In 2006, Zane edited a special section, "Ghosts of 1898," on the 1898 Wilmington massacre for the Charlotte Observer and the Raleigh News and Observer. This 16-page special section, written by historian Timothy B. Tyson, was widely distributed. Soon afterward, the North Carolina General Assembly passed legislation requiring public schools to teach students about the white supremacy campaigns and the Wilmington massacre. "Ghosts of 1898" won an Excellence Award from the National Association of Black Journalists.

In 2009 Zane wrote the first of a series of columns in the News & Observer calling on North Carolina to tear down the Confederate Monument that towers before the state legislature in Raleigh (which happened in 2020).
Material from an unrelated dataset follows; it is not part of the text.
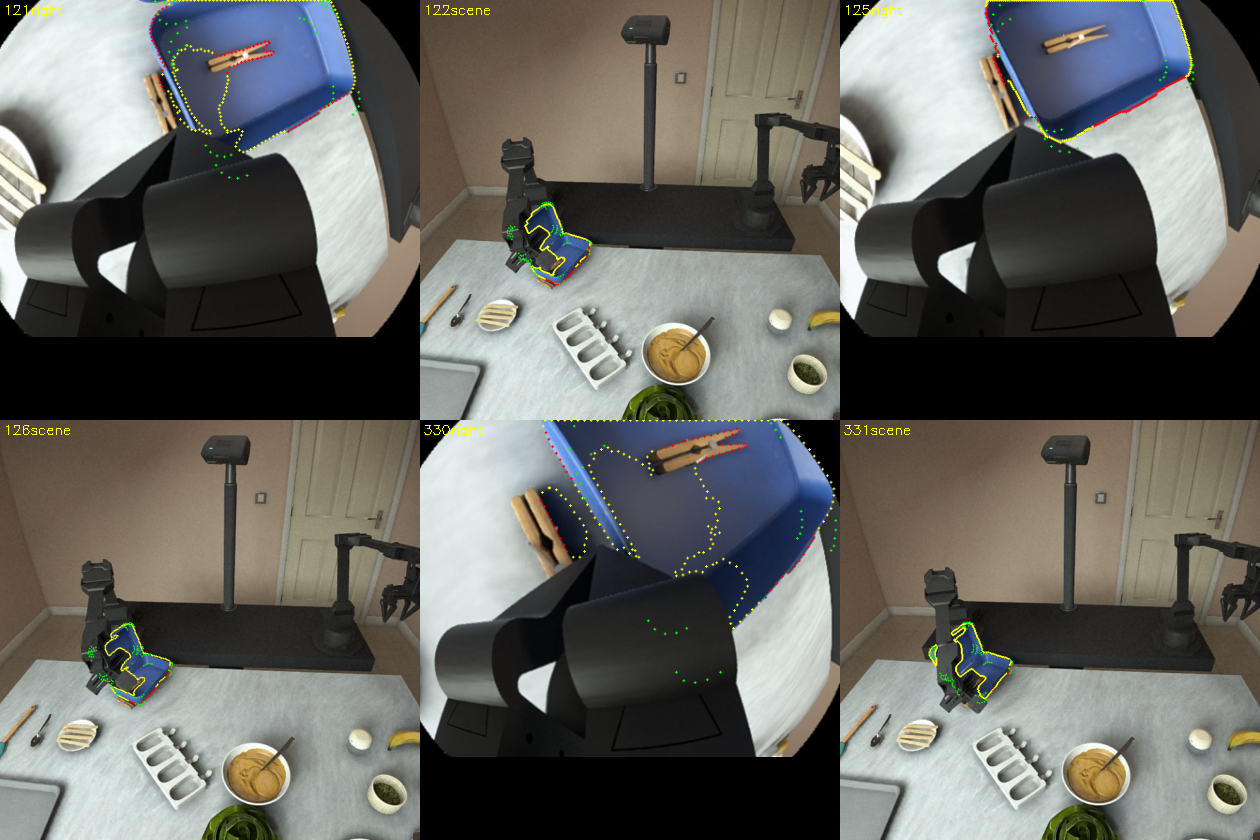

His work presaged the much wider national debate on controversial statues ignited in 2017 by the deadly protest and counter-protest over plans to remove a statue of Robert E. Lee in Charlottesville, Va.

Zane left the N&O in 2009. Between 2014 and 2020 he was a contributing columnist on the newspaper's op-ed page.

He served as master of ceremonies for the bi-annual induction ceremonies of the North Carolina Literary Hall of Fame in 2008, 2010, 2012, 2014, 2016 and 2018.

Between 2011 and 2016 he was an assistant professor in the Department of Journalism and Mass Communication at Saint Augustine's University in Raleigh, North Carolina. He was chairman of the department from 2012 to 2015.

He has taught writing at Duke University's Sanford School of Public Policy and in the Department of Public Policy at the University of North Carolina at Chapel Hill.

== Published books ==
Zane conceived, edited and contributed to two works published W.W. Norton. "Remarkable Reads: 34 Writers and their Adventures in Reading" (2004) is a collection of essays on books by authors including Charles Frazier, Jonathan Lethem, Lydia Millet, Lee Smith and Zane, who wrote about Civilization and Its Discontents by Sigmund Freud. "The Top Ten: Writers Pick their Favorite Books" (2007) featured lists of what 125 leading American British authors – including Peter Carey, Michael Chabon, Stephen King, Norman Mailer and Joyce Carol Oates – consider to be the 10 greatest works of fiction of all time. Their picks were scored and weighted to create a list of the "Top Ten Books of All Time" whose top five selections were Anna Karenina, Madame Bovary, War and Peace, The Great Gatsby, and Lolita. He continued this project at the website Top Ten Books, which has more than 160 author lists.

In 2012 Doubleday published his book with Professor Adrian Bejan of Duke University titled "Design in Nature: How the Constructal Law Governs Evolution in Biology, Physics, Technology, and Social Organization." It details Bejan's discovery of the constructal law, a principle of physics which proclaims that shape and structure arises and evolves in nature to facilitate flow access.

In May 2015, The University of South Carolina Press published a collection of newspapers columns he wrote as Book Review Editor of the Raleigh News & Observer, "Off the Books: On Literature and Culture." In 2023, Post Hill Press published "Coded to Kill," the techno-medical thriller Zane co-authored with Dr. Marschall S. Runge, who is Dean of University of Michigan’s Medical School and CEO of Michigan Medicine.